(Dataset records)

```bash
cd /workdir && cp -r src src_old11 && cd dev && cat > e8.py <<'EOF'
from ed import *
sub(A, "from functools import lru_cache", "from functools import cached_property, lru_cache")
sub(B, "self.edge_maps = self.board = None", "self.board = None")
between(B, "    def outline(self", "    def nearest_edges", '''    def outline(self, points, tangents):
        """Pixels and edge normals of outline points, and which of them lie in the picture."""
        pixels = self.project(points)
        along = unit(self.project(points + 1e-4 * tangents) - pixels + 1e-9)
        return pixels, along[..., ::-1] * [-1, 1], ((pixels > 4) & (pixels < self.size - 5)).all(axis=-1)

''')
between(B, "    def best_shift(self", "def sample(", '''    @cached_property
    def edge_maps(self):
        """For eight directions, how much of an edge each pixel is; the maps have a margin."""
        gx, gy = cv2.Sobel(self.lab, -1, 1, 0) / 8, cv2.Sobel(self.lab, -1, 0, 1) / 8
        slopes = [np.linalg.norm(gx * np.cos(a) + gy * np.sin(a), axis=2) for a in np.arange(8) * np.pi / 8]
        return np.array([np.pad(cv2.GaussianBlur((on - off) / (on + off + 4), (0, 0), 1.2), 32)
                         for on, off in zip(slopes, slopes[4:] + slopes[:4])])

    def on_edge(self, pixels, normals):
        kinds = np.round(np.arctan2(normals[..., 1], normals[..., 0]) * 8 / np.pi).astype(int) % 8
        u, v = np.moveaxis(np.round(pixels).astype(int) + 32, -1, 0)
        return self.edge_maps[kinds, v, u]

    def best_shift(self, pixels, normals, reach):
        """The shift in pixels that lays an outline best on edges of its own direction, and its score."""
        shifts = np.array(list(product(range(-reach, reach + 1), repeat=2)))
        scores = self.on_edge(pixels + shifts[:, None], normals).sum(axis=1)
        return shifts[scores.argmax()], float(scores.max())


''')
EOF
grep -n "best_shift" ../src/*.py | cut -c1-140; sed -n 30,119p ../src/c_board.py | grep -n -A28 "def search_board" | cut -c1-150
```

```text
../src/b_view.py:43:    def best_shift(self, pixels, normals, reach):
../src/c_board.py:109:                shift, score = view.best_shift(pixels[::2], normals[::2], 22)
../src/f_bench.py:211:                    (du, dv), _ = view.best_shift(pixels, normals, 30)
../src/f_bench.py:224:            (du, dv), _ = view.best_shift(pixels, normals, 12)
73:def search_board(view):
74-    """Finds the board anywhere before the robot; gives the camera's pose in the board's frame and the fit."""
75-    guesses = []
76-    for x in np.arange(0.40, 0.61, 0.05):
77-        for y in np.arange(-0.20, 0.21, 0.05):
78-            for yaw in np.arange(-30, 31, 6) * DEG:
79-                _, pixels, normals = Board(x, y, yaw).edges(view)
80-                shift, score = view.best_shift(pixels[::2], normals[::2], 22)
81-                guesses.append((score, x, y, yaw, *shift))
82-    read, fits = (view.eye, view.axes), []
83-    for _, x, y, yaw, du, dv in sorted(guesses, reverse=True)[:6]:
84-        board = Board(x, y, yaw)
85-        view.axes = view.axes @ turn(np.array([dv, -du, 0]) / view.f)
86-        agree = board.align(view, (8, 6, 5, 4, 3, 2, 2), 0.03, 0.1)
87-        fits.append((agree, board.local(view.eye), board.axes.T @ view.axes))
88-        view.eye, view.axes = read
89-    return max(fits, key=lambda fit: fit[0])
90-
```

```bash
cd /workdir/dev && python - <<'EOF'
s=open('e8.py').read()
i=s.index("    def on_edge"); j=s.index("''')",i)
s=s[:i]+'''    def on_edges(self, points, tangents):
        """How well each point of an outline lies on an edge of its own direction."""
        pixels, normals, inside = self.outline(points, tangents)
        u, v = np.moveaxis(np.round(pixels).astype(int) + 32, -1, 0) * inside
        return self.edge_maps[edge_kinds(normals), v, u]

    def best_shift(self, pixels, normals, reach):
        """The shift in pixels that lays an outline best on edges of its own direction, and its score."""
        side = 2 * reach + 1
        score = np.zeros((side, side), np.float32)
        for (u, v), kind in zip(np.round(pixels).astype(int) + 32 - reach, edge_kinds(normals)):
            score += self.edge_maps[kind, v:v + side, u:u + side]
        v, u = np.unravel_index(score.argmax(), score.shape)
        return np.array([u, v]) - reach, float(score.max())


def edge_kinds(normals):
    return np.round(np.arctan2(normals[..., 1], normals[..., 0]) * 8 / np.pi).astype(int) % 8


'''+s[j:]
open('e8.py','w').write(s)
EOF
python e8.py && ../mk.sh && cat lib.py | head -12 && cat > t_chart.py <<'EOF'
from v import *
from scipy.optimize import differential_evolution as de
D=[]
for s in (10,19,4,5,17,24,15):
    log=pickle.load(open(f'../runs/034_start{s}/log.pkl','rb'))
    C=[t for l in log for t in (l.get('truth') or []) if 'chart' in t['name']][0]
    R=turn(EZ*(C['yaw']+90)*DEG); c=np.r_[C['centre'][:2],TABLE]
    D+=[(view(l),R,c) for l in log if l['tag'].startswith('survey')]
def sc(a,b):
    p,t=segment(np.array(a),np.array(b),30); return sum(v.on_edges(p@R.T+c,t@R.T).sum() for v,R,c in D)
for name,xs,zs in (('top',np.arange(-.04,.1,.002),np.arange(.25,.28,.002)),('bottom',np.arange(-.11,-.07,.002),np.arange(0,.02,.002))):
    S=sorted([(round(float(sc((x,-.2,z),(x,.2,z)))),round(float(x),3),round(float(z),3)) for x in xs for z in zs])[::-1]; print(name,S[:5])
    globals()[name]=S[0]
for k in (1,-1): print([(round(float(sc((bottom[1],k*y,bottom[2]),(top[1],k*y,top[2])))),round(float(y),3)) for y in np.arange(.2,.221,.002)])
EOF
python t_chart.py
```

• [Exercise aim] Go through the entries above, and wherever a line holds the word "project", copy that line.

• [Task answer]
        pixels = self.project(points)
        along = unit(self.project(points + 1e-4 * tangents) - pixels + 1e-9)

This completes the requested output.